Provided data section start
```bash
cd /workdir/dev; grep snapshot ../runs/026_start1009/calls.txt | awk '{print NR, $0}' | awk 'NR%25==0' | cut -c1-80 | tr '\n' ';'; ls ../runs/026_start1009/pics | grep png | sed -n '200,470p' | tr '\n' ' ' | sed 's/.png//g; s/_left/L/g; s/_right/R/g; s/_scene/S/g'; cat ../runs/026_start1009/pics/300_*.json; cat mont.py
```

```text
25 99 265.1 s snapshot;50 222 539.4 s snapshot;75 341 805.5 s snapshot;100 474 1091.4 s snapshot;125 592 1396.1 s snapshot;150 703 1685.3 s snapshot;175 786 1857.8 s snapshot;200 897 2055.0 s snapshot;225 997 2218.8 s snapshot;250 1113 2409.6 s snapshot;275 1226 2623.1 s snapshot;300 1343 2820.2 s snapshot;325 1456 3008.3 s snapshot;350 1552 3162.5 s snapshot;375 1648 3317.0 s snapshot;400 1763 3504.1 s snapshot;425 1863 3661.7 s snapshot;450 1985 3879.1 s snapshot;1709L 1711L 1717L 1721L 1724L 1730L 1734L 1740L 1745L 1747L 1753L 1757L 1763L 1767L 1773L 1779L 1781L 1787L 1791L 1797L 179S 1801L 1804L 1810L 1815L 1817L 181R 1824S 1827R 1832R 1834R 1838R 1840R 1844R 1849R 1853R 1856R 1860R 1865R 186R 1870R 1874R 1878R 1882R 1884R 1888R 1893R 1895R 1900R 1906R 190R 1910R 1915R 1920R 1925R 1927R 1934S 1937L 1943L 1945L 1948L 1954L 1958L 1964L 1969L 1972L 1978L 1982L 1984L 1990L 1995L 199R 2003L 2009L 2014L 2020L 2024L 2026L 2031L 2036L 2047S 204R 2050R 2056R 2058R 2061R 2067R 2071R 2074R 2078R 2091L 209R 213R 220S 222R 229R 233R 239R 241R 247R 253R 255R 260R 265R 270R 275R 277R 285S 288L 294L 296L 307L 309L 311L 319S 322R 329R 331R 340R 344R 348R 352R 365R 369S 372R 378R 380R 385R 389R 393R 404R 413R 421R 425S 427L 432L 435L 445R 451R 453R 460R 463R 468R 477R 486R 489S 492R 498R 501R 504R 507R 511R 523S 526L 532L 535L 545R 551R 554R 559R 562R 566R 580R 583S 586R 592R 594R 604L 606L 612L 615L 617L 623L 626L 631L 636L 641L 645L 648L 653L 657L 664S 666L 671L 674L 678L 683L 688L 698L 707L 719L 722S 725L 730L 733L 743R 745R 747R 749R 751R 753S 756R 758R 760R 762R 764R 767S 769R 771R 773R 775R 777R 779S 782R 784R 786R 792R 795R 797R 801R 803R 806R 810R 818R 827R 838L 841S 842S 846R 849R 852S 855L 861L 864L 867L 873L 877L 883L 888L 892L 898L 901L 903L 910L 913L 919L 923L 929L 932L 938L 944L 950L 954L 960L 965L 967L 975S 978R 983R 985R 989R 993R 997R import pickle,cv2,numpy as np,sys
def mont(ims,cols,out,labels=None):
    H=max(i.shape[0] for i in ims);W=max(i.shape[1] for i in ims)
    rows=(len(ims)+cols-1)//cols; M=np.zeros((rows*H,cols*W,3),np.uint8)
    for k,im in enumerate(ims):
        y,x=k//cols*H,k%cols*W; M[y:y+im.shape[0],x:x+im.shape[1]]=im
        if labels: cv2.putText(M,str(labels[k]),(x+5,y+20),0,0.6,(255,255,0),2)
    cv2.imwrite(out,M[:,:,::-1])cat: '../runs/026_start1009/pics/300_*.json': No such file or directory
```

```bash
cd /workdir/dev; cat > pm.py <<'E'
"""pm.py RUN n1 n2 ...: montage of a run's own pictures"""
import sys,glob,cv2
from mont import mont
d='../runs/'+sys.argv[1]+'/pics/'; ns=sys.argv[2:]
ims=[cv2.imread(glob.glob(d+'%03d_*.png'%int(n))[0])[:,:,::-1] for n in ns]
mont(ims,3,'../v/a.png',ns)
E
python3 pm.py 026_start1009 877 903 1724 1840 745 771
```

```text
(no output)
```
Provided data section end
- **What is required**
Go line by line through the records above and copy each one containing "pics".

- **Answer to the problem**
cd /workdir/dev; grep snapshot ../runs/026_start1009/calls.txt | awk '{print NR, $0}' | awk 'NR%25==0' | cut -c1-80 | tr '\n' ';'; ls ../runs/026_start1009/pics | grep png | sed -n '200,470p' | tr '\n' ' ' | sed 's/.png//g; s/_left/L/g; s/_right/R/g; s/_scene/S/g'; cat ../runs/026_start1009/pics/300_*.json; cat mont.py
    cv2.imwrite(out,M[:,:,::-1])cat: '../runs/026_start1009/pics/300_*.json': No such file or directory
d='../runs/'+sys.argv[1]+'/pics/'; ns=sys.argv[2:]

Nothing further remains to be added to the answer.